What are the different types of proteins made of?

A
  • Peptide hormones: amino acids
  • Catecholamines: amino acid (tyrosine) derivative
  • Thyroid hormones: amino acid (tyrosine) derivative
  • Steroids: derived from cholesterol lipids
17
Q

What is the role of the pineal gland? How is its function inhibited?

A
  • Produces melatonin: involved in the control of circadian rhythm. Inhibits the release of gonadotropin (LH and FSH).
  • Light exposure inhibits melatonin release.
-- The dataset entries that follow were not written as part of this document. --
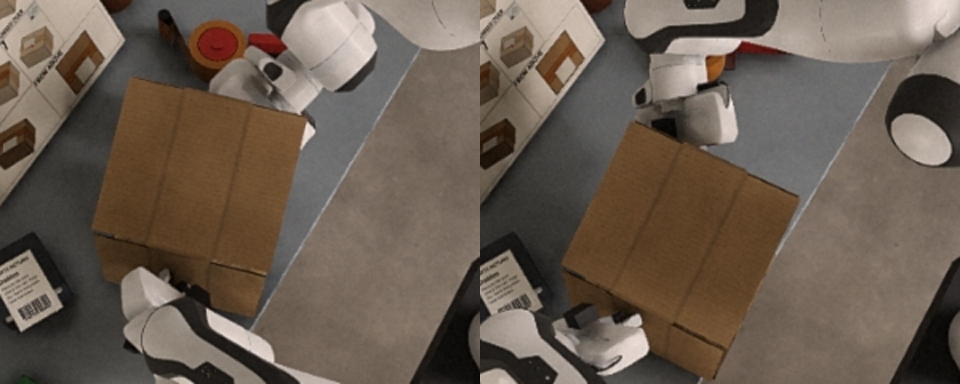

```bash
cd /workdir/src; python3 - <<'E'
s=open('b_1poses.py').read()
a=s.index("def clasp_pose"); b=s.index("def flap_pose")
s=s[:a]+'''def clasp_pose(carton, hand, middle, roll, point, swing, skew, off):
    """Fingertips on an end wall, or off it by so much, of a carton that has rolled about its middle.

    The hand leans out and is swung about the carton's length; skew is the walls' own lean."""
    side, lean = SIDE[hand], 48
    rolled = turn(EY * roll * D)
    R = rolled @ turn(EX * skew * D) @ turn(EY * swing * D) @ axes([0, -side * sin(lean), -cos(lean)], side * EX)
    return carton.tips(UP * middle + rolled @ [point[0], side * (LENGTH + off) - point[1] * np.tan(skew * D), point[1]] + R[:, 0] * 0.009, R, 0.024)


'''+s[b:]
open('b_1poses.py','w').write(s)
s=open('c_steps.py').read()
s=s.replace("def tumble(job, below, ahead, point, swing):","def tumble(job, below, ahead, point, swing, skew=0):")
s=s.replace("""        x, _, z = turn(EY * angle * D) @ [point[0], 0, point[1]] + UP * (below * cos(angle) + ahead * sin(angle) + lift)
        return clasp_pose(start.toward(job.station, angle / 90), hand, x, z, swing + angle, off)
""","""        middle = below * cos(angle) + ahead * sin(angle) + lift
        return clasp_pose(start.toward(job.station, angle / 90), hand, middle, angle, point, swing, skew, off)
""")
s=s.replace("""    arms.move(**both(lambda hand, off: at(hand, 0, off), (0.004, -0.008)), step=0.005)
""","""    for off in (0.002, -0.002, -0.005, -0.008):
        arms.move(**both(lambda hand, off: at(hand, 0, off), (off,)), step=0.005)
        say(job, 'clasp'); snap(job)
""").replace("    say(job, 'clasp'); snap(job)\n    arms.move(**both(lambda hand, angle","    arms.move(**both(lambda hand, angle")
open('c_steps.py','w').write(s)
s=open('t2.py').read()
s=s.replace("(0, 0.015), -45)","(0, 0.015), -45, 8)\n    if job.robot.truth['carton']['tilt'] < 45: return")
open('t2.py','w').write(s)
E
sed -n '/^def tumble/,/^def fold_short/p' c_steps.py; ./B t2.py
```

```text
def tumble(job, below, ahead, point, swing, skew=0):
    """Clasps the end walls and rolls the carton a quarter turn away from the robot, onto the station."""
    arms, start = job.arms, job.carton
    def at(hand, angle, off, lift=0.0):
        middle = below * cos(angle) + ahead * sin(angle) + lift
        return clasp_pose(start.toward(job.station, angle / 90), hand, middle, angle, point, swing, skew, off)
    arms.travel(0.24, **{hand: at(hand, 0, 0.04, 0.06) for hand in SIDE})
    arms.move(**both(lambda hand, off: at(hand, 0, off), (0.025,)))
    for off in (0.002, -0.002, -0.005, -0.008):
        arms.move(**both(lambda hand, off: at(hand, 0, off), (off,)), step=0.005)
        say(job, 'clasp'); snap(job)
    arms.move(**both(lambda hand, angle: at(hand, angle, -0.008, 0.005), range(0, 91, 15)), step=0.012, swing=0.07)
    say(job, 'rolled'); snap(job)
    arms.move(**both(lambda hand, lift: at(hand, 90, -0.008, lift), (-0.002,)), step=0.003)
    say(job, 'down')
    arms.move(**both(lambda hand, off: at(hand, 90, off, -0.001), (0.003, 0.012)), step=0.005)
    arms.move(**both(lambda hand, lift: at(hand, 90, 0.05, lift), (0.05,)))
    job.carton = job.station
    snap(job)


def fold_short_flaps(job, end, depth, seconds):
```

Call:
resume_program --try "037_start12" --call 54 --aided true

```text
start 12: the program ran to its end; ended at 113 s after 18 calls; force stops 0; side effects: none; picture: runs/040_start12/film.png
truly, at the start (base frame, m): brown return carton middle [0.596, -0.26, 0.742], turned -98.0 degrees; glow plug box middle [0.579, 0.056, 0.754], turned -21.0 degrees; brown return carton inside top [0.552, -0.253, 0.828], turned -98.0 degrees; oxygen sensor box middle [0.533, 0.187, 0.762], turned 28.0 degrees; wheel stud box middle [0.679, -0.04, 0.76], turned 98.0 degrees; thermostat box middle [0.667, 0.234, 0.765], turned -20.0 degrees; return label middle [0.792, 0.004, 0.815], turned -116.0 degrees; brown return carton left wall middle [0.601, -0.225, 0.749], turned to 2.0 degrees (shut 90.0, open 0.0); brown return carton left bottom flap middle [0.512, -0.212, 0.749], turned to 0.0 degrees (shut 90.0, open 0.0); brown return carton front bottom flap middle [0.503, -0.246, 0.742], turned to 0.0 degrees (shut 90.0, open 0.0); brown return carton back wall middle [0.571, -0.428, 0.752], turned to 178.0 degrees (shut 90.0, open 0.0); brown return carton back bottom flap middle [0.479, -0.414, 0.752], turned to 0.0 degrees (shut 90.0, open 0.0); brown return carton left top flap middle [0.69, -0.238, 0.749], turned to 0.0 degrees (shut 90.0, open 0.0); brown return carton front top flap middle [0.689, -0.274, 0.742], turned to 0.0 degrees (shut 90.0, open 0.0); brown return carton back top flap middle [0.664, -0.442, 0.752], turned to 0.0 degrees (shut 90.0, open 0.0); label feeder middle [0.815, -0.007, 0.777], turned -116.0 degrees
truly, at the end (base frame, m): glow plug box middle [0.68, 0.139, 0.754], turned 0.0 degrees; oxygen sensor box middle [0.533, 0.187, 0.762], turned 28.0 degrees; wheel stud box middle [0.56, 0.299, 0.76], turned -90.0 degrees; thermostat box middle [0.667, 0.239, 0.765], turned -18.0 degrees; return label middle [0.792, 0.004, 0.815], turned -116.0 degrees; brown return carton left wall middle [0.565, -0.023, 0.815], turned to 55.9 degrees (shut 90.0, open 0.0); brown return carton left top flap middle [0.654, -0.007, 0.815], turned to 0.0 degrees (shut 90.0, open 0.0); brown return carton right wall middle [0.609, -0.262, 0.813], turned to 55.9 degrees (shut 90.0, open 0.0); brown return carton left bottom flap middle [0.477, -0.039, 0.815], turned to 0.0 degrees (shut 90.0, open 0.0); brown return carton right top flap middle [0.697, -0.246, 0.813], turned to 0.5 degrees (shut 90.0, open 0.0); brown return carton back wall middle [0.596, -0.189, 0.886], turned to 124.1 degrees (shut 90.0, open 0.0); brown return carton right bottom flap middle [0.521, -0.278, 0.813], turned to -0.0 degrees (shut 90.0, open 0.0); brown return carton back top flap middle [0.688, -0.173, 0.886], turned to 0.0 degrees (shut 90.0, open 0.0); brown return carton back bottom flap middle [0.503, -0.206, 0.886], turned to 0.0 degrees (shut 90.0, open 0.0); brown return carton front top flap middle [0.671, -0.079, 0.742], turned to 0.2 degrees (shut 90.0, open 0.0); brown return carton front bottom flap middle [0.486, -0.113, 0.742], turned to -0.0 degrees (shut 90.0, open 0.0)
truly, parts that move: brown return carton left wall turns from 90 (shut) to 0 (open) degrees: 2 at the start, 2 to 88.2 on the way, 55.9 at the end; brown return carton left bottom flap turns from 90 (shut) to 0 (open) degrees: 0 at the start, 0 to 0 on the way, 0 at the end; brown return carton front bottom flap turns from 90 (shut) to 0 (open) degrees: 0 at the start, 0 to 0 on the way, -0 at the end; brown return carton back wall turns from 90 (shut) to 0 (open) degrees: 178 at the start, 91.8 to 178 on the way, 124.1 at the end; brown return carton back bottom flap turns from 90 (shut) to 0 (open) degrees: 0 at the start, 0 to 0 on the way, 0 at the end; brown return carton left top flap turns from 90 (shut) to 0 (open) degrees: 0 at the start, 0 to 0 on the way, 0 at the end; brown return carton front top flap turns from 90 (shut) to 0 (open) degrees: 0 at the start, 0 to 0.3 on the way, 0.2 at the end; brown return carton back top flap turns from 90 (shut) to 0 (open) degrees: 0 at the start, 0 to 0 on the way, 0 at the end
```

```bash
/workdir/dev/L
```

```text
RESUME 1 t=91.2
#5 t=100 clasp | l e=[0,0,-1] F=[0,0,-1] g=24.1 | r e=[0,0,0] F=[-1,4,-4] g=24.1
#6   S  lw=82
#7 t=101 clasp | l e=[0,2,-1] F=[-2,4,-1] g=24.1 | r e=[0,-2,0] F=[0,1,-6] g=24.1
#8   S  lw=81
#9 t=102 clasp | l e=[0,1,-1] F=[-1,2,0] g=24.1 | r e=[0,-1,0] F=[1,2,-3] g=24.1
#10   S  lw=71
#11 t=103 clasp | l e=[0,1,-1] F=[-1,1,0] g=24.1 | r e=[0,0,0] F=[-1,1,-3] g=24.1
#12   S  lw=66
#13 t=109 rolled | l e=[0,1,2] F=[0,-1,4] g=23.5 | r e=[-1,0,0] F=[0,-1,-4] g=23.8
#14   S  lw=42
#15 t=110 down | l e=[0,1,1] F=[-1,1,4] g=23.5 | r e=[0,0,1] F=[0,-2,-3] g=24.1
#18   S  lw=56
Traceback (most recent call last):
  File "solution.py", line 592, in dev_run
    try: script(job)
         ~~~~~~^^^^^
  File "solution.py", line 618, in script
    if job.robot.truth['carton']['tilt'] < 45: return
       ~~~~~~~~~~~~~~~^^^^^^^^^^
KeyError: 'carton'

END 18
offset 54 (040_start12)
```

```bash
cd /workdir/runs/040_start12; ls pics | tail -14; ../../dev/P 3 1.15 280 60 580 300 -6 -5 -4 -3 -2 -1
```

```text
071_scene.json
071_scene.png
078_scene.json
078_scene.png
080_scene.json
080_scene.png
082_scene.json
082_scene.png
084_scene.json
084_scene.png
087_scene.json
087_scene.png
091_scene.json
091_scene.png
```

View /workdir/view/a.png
Neuronal pathway is from retina to hypothalamus to pineal gland.
18
Q

Why is the pineal gland visible on X-rays?

A

Calcifies in early adulthood.

19
Q

How are the hypothalamus and pituitary gland connected?

A

Via the neurohypophyseal stalk

20
Q

What is the role of the hypothalamus?

A

Regulates homeostasis:
Thermoregulation (panting, sweating, shivering)
Plasma osmolarity via osmoreceptors
Heart rate & BP
Feeding, satiety & GIT regulation
Circadian rhythms, wakefulness, sleep (afferents from retina)
Autonomic input/stimulation via connections to the sympathetic & parasympathetic systems
Emotion, sexual behaviour
Lactation (suckling/baby crying)

21
Q

Which hormones does the hypothalamus produce?

A
  • ADH & oxytocin: travel to posterior pituitary

- 6 hormones (4 stimulatory, 2 inhibitory): travel to anterior pituitary via the hypothalamo-hypophyseal portal system

22
Q

What is special about the connection between the hypothalamus and anterior pituitary?

A
  • Hypothalamo-hypophyseal portal system: 2 capillary beds in series.
  • Neurocrine neurones in the hypothalamus secrete hormones that travel to anterior pituitary via capillaries portal system.
23
Q

What is the system controlling the thyroid gland called?

A

Hypothalamic - pituitary - thyroid axis

24
Q

Describe the hypothalamic - pituitary - thyroid axis.

A
  1. Hypothalamus neurocrine cells secrete TRH (thyrotropin releasing hormone) into the portal blood supply.
  2. TRH travels to anterior pituitary and stimulates TSH (thyroxin stimulating hormone) secretion.
  3. TSH travels to thyroid and stimulates T3 and T4 release.
  4. T3 and T4 travel to systemic receptors (control of metabolic rate) but also inhibit the production of TSH (short loop inhibition) and TRH (long loop inhibition) - NEGATIVE FEEDBACK.
25
Q

What is the system controlling the adrenal glands (stress response) called?

A

Hypothalamic-pituitary-adrenal axis

26
Q

Describe the hypothalamo-pituitary-adrenal axis.

A
  1. Hypothalamus neurocrine cells release CRH (corticotropin releasing hormone) into the portal blood system.
  2. CRH travels to the anterior pituitary and stimulates release of ACTH (adrenocorticotropic hormone).
  3. ACTH travels to adrenal medulla and stimulates release of cortisol.
  4. Cortisol inhibits the release of ACTH from the anterior pituitary (short loop inhibition) and CRH from the hypothalamus (long loop inhibition) - NEGATIVE FEEDBACK.